After training camp roster cuts in 2010, Dominik assembled the following practice squad:

  • Ryan Purvis, promoted to regular roster, appeared in 10 games with 2 starts
  • Derek Hardman, promoted to regular roster, appeared in 9 games with 1 start
  • Will Barker, promoted to regular roster, appeared in 3 games
  • Dezmon Briscoe, promoted to regular roster, appeared in 2 games
  • George Johnson, promoted to regular roster, no stats
  • Vince Anderson, on practice squad for the season, now on a Buccaneers futures contract
  • Brent Bowden (2010 Draft Pick), cut during the 2010 season
  • Lee Robinson, cut during the 2010 season


Dominik also signed the following waived players:
  • Kregg Lumpkin, who appeared in 11 games
  • Ted Larsen, who appeared in 12 games with 11 starts
  • LeGarrette Blount, who appeared in 13 games with 7 starts, running for 1,000 yards in 2010
That's a total of 8 Regular Roster players generating 60 game appearances (with 32 starts) and one futures contract for additional development for Dominik's 10-win team.  Incredible.

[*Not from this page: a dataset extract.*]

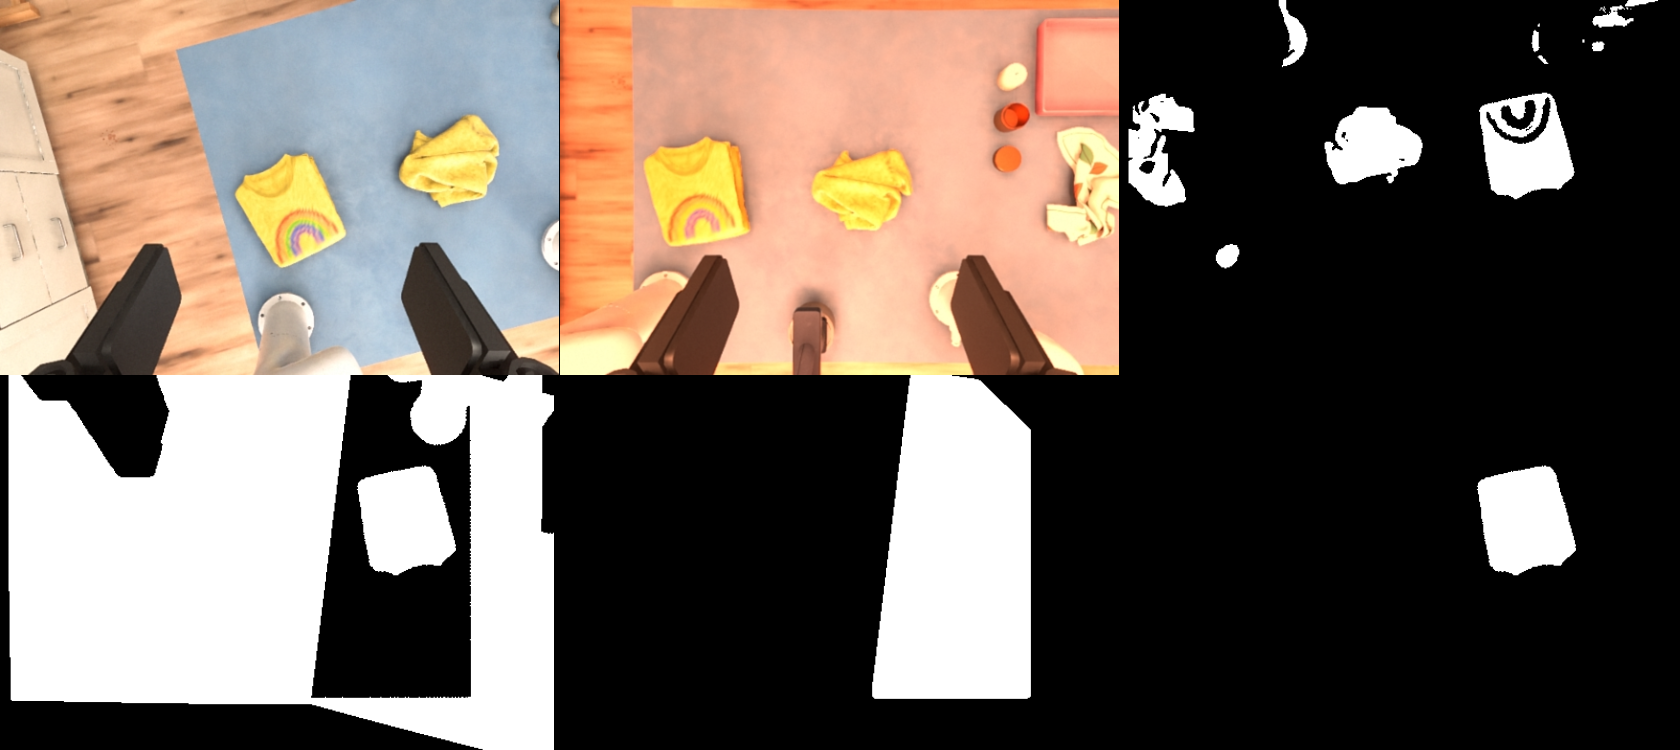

This has to be the most frustrating part of the equation for Dominik.  You would be hard pressed to find numbers like these for any GM in the past 15 years (a 1,000 yard rusher off the undrafted waiver wire?  Are you kidding?).

It seems the differences between these General Managers is obvious:  Dominik will roll the dice based on his experience; Pioli plays it close to the chest and conservatively.

Of course, Dominik has been in Tampa for more than a decade.  He understands how the Northeast drives the league, and Pioli was tapped into the mainstream Northeast media for years before heading to the middle of the country.

I understand the familiarity.  I just don't understand the blindness.